Svet1 has a complex expression pattern outside the cerebral cortex. Within the developing CNS it is expressed in some differentiating fields of the septum (Figs 3H, 1F). Outside the forebrain it is expressed in some postmitotic cells of the tegmentum and tectum. It is expressed in the ventricular zone and adjacent region of the inferior colliculus. It is also expressed in some neurons within the ventral horn of the spinal cord (Fig. 3C).

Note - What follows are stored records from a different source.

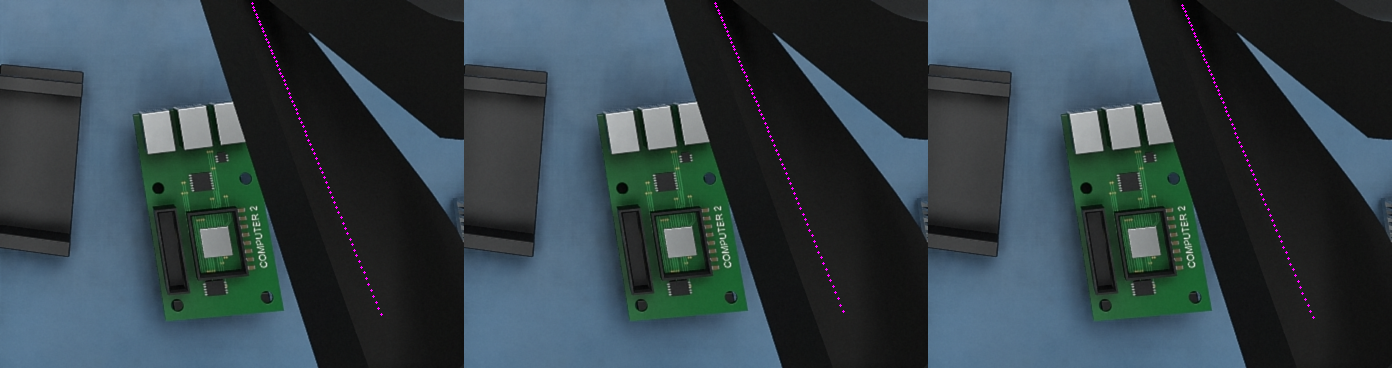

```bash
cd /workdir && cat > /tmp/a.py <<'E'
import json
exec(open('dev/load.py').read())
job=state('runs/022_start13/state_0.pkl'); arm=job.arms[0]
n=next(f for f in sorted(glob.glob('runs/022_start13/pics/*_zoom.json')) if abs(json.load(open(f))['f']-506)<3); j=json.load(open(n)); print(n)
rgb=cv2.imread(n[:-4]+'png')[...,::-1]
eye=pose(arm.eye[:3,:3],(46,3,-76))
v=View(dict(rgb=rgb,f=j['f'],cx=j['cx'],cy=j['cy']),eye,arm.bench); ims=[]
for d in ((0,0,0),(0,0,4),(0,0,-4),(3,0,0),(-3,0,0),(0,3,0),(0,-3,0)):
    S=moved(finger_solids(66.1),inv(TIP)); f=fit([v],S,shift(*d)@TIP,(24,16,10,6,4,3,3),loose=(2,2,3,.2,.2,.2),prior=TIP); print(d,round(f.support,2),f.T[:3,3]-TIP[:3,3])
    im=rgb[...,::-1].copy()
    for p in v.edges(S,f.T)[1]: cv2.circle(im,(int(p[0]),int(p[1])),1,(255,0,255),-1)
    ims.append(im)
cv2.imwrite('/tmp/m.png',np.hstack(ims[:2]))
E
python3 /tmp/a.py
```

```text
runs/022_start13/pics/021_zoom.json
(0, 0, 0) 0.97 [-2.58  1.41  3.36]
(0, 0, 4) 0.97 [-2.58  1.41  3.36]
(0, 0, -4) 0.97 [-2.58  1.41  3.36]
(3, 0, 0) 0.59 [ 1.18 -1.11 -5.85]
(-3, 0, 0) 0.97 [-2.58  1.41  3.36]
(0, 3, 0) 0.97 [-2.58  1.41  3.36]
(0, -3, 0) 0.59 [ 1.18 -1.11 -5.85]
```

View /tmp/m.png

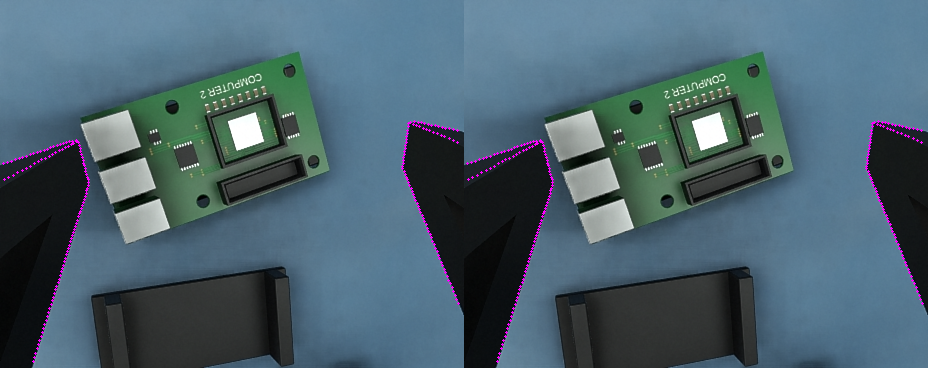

At E13.5 the cortical domains of Otx1 and Svet1 expression do not overlap. Otx1, as reported previously (Frantz et al., 1994; Simeone et al., 1993), is expressed within the ventricular zone (Fig. 1D,G,J). We did not detect any hybridization signal above background for Otx1 in the SVZ (Fig. 1G,J). At the same time, Svet1 is expressed in the SVZ with no expression in the ventricular zone (Fig. 1H). At E15.5 Otx1 expression is also apparent, albeit at a more moderate level, in the cortical plate (Fig. 1M,P). Interestingly, while Otx1 shows expression at the same level in the intermediate and SV zones, Svet1 is detected in the SVZ only (Fig. 1M-Q). At this stage Otx1, expression in the SVZ and IZ presumably labels young neurons fated for the deep layers. It has been shown that cells of the cortical plate, which are positive for Otx1 at this stage are young neurons of layers V and VI (Frantz et al., 1994). At E18.5 Otx1 expression is prominent in the lower two thirds of the cortical plate (Fig. 2A). The expression domain is expanded compared to that at E15.5. This domain contains Otx1-positive deep layer neurons as well as younger upper layer neurons (Otx1-negative cells) migrating upwards. Reduced Otx1 expression persists in the ventricular zone (Fig. 2A). At this stage we still detect Otx1 signal in the IZ and SVZ, which has been attributed to the migrating deep layer neurons (Frantz et al., 1994).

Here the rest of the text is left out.